Batch A Channel By Size Or Time in Go
3 min readJul 23, 2019
There are some cases where you need to read enough items from a channel to begin processing. However, you also want to a TTL to expire with a smaller batch if there are not more items for a while.
Here’s an example of streaming a channel of string into an output channel of []string that guarantees:
- Each batch contains at least one string.
- A batch will never contain more than
maxItems. - If there is at least one string to be read at any given time, it will always send a new batch within
maxTimeout. - A batch will contain less than
maxItemsifmaxTimeouthas occurred since the the last batch finished (not since the first item in the batch). This is important because it means that if the stream is scarce and infrequent — such as one item permaxTimeout—BatchStringswill prefer to send a consistently timed batch of one item rather than more volatile intervals that might contain two items.
package main
import (
"fmt"
"time"
)
func BatchStrings(values <-chan string, maxItems int, maxTimeout time.Duration) chan []string {
batches := make(chan []string)
go func() {
defer close(batches)
for keepGoing := true; keepGoing; {
var batch []string
expire := time.After(maxTimeout)
for {
select {
case value, ok := <-values:
if !ok {
keepGoing = false
goto done
}
batch = append(batch, value)
if len(batch) == maxItems {
goto done
}
case <-expire:
goto done
}
}
done:
if len(batch) > 0 {
batches <- batch
}
}
}()
return batches
}
func main() {
strings := make(chan string)
go func() {
strings <- "hello"
strings <- "there" // hit limit of 2
strings <- "how"
time.Sleep(15 * time.Millisecond) // hit timeout
strings <- "are"
strings <- "you" // hit limit of 2
// A really long time without any new values.
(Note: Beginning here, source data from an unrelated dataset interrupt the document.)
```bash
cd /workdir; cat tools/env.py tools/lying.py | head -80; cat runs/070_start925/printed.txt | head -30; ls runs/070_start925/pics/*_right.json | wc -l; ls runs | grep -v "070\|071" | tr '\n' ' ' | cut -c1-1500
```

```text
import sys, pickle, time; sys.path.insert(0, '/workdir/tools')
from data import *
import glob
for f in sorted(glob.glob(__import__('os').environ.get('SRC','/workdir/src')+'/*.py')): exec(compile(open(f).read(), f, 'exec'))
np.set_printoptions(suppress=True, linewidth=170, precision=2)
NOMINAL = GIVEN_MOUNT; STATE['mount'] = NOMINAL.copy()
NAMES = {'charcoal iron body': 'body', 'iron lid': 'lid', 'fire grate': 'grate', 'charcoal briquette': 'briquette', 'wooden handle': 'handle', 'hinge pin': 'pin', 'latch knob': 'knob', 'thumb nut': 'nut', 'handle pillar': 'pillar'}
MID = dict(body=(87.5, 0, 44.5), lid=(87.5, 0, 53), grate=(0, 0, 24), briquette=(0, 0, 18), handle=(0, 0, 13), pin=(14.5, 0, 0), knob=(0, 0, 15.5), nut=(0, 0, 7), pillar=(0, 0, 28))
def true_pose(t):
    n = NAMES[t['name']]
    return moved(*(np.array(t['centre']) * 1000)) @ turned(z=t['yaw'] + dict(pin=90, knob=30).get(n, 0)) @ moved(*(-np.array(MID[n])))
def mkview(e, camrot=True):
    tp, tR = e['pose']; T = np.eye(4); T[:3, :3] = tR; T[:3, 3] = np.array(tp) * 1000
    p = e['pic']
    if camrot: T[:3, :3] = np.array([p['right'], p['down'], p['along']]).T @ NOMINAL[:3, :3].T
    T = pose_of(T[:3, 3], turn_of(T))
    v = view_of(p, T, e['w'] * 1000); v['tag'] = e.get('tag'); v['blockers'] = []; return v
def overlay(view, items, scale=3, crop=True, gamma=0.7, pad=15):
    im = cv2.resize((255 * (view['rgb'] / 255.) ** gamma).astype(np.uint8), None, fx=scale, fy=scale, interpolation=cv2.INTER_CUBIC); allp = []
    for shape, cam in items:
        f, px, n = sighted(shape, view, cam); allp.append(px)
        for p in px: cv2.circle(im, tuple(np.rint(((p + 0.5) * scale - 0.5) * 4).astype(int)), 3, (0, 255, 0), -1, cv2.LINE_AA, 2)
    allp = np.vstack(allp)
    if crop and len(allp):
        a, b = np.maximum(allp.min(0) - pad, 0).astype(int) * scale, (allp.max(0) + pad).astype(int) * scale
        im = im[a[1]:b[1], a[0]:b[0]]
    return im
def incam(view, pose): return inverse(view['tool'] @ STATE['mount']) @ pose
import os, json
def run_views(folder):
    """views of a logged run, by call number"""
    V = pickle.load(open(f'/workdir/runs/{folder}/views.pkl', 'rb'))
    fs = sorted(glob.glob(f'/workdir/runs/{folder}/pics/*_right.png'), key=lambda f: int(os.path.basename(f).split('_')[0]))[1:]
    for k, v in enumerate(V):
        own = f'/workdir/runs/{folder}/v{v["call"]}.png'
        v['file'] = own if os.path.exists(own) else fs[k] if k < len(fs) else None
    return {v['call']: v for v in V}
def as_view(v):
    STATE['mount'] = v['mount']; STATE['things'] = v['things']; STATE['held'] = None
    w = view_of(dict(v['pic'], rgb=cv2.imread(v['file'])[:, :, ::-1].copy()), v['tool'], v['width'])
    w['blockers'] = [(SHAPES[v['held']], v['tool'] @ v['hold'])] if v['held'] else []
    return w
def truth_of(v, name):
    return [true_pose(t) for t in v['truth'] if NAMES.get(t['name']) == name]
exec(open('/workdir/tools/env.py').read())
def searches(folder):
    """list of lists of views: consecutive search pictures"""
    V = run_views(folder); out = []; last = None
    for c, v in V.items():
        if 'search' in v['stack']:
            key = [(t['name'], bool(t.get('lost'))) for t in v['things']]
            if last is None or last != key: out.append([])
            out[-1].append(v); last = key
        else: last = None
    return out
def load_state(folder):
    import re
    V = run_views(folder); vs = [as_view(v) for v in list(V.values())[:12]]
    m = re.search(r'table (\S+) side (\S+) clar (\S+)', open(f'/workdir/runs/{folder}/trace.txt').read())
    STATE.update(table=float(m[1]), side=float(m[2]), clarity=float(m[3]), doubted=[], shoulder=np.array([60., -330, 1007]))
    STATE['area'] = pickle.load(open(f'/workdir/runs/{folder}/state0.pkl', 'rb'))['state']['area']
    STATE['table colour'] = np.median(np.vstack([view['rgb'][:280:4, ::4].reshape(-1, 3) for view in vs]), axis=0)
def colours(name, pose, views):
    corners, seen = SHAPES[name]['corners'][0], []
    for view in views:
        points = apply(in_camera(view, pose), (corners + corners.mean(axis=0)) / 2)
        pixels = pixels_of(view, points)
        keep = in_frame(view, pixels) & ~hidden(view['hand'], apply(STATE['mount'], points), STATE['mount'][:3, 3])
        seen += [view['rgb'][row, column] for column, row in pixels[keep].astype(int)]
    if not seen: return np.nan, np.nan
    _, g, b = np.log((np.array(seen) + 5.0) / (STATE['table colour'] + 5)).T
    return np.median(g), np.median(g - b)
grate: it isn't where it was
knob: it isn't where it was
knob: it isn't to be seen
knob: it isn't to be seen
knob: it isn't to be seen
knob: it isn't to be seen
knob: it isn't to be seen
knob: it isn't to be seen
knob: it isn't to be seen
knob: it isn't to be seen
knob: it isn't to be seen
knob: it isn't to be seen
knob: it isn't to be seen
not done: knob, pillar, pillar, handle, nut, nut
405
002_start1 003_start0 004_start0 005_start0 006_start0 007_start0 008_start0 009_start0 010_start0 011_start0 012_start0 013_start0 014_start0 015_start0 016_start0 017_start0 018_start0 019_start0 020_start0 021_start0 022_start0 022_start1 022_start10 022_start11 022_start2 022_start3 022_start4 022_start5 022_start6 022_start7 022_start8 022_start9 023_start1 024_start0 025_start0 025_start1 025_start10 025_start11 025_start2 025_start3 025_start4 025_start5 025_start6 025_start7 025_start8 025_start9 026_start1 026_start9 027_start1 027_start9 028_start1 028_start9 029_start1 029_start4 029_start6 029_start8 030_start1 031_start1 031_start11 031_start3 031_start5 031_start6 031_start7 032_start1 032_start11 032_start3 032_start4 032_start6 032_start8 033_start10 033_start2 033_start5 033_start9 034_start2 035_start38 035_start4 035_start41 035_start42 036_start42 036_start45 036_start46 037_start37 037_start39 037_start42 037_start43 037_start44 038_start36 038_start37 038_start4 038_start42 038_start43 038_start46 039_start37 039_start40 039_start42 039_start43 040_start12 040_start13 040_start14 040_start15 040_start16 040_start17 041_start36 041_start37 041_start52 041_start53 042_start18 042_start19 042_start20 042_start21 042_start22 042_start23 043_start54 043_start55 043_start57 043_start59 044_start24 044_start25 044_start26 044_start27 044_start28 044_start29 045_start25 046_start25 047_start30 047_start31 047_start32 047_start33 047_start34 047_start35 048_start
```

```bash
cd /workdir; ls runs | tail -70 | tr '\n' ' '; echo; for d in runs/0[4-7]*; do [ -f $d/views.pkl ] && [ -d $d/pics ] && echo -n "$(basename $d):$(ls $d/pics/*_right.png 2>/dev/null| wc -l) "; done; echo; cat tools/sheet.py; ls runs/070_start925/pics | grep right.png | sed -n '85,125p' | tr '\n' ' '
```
time.Sleep(500 * time.Millisecond)
strings <- "doing?" // the last incomplete batch
close(strings)
}()
start := time.Now()
batches := BatchStrings(strings, 2, 10*time.Millisecond)
for batch := range batches {
fmt.Println(time.Now().Sub(start), batch)
}
}Try it now: https://play.golang.org/p/5NqYwehuxr-
The above example will halt when the channel is closed. It can also be written in a way that is context aware:
package main
import (
"context"
"fmt"
"time"
)
func BatchStringsCtx(ctx context.Context, values <-chan string, maxItems int, maxTimeout time.Duration) chan []string {
batches := make(chan []string)
go func() {
defer close(batches)
for keepGoing := true; keepGoing; {
var batch []string
expire := time.After(maxTimeout)
for {
select {
case <-ctx.Done():
keepGoing = false
goto done
case value, ok := <-values:
if !ok {
keepGoing = false
goto done
}
batch = append(batch, value)
if len(batch) == maxItems {
goto done
}
case <-expire:
goto done
}
}
done:
if len(batch) > 0 {
batches <- batch
}
}
}()
return batches
}
func main() {
strings := make(chan string)
go func() {
strings <- "hello"
strings <- "there" // hit limit of 2
strings <- "how"
time.Sleep(15 * time.Millisecond) // hit timeout
strings <- "are"
strings <- "you" // hit limit of 2
// A really long time without any new values.
// The context was cancelled around 300ms,
// before this sleep finished.
time.Sleep(500 * time.Millisecond)
strings <- "doing?" // never read
close(strings)
}()
ctx, cancel := context.WithTimeout(context.Background(), 300*time.Millisecond)
defer cancel()
start := time.Now()
batches := BatchStringsCtx(ctx, strings, 2, 10*time.Millisecond)
for batch := range batches {
fmt.Println(time.Now().Sub(start), batch)
}
}Now the stream can be stopped by either cancelling the context or closing the channel.
Try it now: https://play.golang.org/p/O7Wq1faP5qw